That means "out of town".
Night before: spend 10 minutes packing because you’re never
totally unpacked, so it’s easy to throw in a few pieces of clean clothing and
be ready.
Wake up early for an early departure. Debate whether it’s
worth it to drink coffee and have to hold it until you can find a public toilet
along the journey. Choose coffee anyway because of that one time you got a
caffeine withdrawal headache when you didn’t.
If you choose to travel by boat, get to the port by 6:45am. It’s most fun to take a moto.
If you choose to take the Land Cruiser, leave the house at
7:30am.
Have I written about crossing the border yet? That’s such a
fun part of life here! (*SARCASM!!!) If you’re heading south, travel through
Rwanda, which requires leaving Congo (filling out a form, sweet talking
immigration officer, hoping he’ll be nice and not try to delay you in hopes of
getting something), entering Rwanda (waiting in line for awhile and getting a
stamp), changing money into Rwandan Francs, driving 45 minutes on nice Rwandan
roads then leaving Rwanda (line and stamp again), entering Congo (getting in
line and waiting a long time while the immigration officer writes down all the
details of your foreign passport while everyone behind you gets impatient). And
I am leaving out all the details about how you have to walk through the pedestrian
entry to the bridge or else you’ll get berated, even if there are no cars
approaching from the car entrance; taking your bags to get searched when you
enter Rwanda because they’re looking for smuggled plastic; and walking by a “health
officer” who points a “thermometer gun” at you inevitably letting you through,
even if you are really sick.
Okay, so three to six (to thirteen) hours later, you arrive
at the destination. If you traveled by boat, you have to deal with immigration
officers, even though you didn’t leave the country, but they’ll still try to find
something wrong with your documents. First stop is almost always the hotel to
drop off bags, clean up and maybe rest then find food.

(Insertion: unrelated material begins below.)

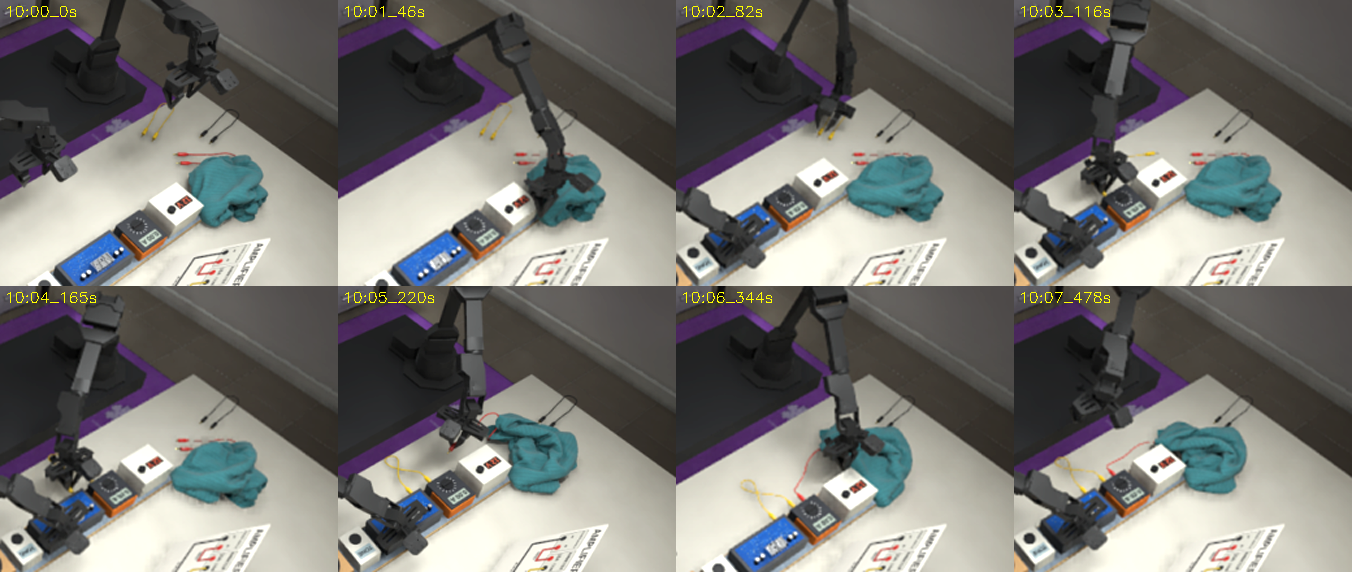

We eat a lot of local food while we’re in the field, and I
almost always love it. Except one time when I got a fish bone caught in my
throat and was trying to swallow a half a banana without chewing to wash it
down or chewing only three times peanut butter crackers (that I’d been hoarding
since we arrived) and trying to swallow to wash it down. I love fish, cooked
greens (any kind), cabbage, beans, goat, and fufu (called nshima in Zambia, it’s
the maize meal cooked to a consistency where you eat a “lump” and make it into
little balls to scoop up your other food.)
After that, I usually just hold onto my hat and follow Serge
around because I’m a lot less helpful on the field. French is for
administration and office work. Swahili is the language most used on field
visits, and white people are mostly used to attract attention and requests for
money. Occasionally we are also used to scare children when their mothers
whisper things about mzungus in their ears as we walk by.
We meet with partners and Seeders and go see their projects.
Serge and I always try to sit down with just the Seeder to give them an
opportunity to tell us about anything that’s not working well or to deal with
finances or talk other “Seed program” details.
Wherever we are, Serge knows people, so he usually goes out
in the evening to socialize, and I stay in the hotel, trying to avoid attention
and curiosity of other hotel guests or staff or people passing on the street.
Despite the sarcastic tone of this blog post, I really enjoy
being on the field, getting to see our Seeders where they are in their element,
and interacting with beneficiaries of some good projects. I don’t get to see
the positive results of our programs often enough, so I like seeing, smiling,
(not so much smelling). Sometimes I feel like a proud mama hen watching her
chicks as they become all independent. We’re usually on the field a week or so
of every month, if there is a usual.